For areas of science that are difficult to source ground-truths to train on
(of which there are many), an active learning curriculum attempts to train a
model with improved data efficiency; better generalization performance but requiring
fewer training samples.
Generally, an active learning workflow can be decomposed into three "phases"
that are - in the simplest case - run sequentially:
- **Training/fine-tuning**: A "learner" or surrogate model is initially trained
on available data, and in subsequent active learning iterations, is fine-tuned
with the new data appended on the original dataset.

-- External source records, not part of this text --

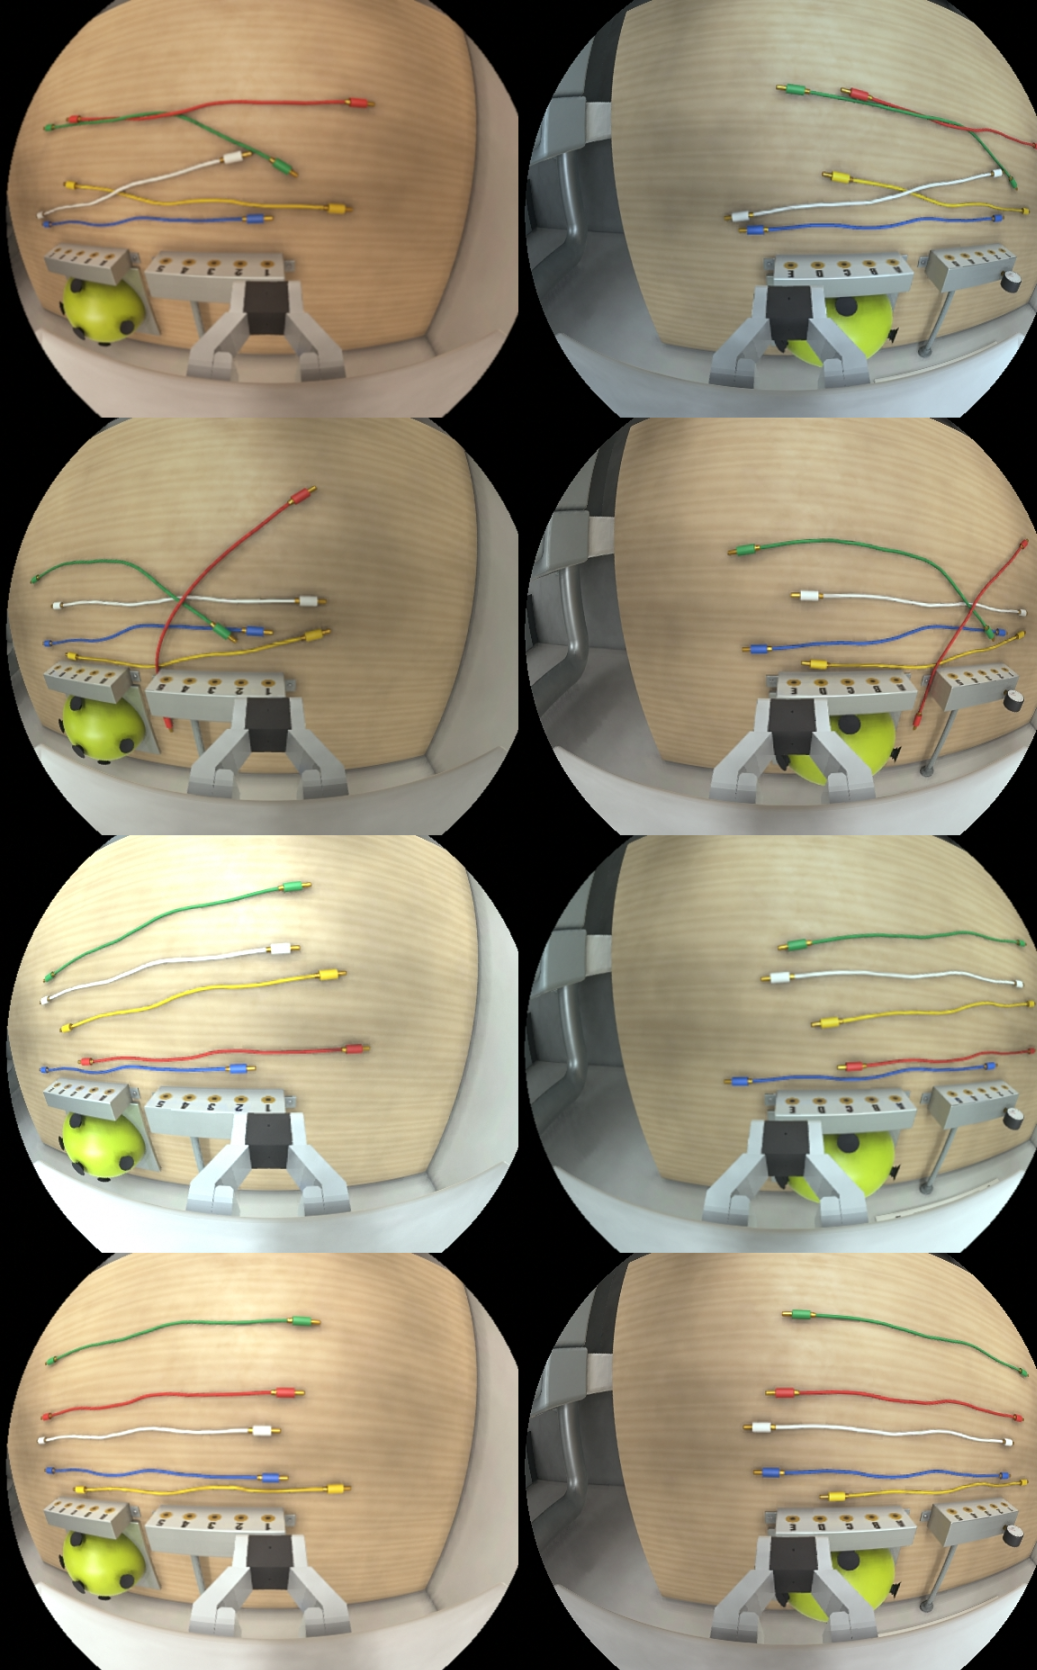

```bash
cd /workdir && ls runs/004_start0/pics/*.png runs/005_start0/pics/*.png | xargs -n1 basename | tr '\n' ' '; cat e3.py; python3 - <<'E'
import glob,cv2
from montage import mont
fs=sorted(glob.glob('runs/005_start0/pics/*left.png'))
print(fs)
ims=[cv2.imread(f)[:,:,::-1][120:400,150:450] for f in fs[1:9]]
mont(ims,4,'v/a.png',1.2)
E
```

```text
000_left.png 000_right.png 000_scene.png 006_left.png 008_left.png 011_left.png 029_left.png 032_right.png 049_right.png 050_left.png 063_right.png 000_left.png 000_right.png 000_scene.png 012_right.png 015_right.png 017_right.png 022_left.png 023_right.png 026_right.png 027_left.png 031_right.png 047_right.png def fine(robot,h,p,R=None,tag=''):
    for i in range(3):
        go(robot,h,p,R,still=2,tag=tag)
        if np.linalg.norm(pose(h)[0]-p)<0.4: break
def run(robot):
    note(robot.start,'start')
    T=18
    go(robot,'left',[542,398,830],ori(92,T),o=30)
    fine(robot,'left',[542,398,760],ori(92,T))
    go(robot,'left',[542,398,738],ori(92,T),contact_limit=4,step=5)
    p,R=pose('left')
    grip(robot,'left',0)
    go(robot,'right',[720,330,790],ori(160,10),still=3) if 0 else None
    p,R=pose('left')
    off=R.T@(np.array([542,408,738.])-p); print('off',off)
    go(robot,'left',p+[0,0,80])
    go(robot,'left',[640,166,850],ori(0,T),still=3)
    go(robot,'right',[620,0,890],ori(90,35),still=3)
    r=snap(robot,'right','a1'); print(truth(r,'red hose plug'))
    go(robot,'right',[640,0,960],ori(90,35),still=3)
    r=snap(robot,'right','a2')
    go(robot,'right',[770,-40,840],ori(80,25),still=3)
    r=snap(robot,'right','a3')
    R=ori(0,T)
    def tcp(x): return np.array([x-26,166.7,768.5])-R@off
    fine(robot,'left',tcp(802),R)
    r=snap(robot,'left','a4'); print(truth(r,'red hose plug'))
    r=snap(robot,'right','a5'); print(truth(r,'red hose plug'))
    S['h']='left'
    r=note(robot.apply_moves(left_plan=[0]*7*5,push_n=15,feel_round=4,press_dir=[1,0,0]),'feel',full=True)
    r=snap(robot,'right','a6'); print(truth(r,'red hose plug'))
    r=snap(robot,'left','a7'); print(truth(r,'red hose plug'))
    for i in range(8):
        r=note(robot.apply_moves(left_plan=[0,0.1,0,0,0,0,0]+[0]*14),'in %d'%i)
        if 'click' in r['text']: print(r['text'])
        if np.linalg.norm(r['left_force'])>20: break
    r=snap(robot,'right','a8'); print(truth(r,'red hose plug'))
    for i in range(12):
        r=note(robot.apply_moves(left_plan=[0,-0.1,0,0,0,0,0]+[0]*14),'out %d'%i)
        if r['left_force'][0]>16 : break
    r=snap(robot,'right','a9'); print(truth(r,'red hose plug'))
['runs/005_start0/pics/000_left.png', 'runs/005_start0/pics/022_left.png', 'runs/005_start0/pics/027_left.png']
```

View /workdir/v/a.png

- **Querying**: One or more strategies that encode some heuristics for what
new data is most informative for the learner. Examples of this include
uncertainty-based methods, which may screen a pool of unlabeled data for
those the model is least confident with.
- **Labeling**: A method of obtaining ground truth (labels) for new data
points, pipelined from the querying stage. This may entail running an
expensive solver, or acquiring experimental data.
The three phases are repeated until the learner converges. Because "convergence"
may not be easily defined, we define an additional phase which we call
**metrology**: this represents a phase most similar to querying, but allows
a user to define some set of criteria to monitor over the course of active
learning *beyond* simple validation metrics to ensure the model can be used
with confidence as surrogates (e.g. within a simulation loop).
## How to use this module
With the context above in mind, inspecting the `driver` module will give you
a sense for how the end-to-end workflow functions; the `Driver` class acts
as an orchestrator for all the phases of active learning we described above.
From there, you should realize that `Driver` is written in a highly abstract
way: we need concrete *strategies* that implement querying, labeling, and metrology
concepts. The `protocols` module provides the scaffolding to do so - we implement
various components as `typing.Protocol` which are used for structural sub-typing:
they can be thought of as abstract classes that define an expected interface
in a function or class from which you can define your own classes by either
inheriting from them, or defining your own class that implements the expected
methods and attributes.
In order to perform the training portion of active learning, we provide a
minimal yet functional `DefaultTrainingLoop` inside the `loop` module. This
loop simply requires a `protocols.TrainingProtocol` to be passed, which is
a function that defines the logic for computing the loss per batch/training
step.
## Configuring workflows
The `config` module defines some simple `dataclass`es that can be used
to configure the behavior of various parts of active learning, e.g. how
training is conducted, etc. Because `Driver` is designed to be checkpointable,
with the exception of a few parts such as datasets, everything should be
JSON-serializable.
## Restarting workflows
For classes and functions that are created at runtime, checkpointing requires
that these components can be recreated when restarting from a checkpoint. To
that end, the `_registry` module provides a user-friendly way to instantiate
objects: user-defined strategy classes can be added to the registry to enable
their creation in checkpoint restarts.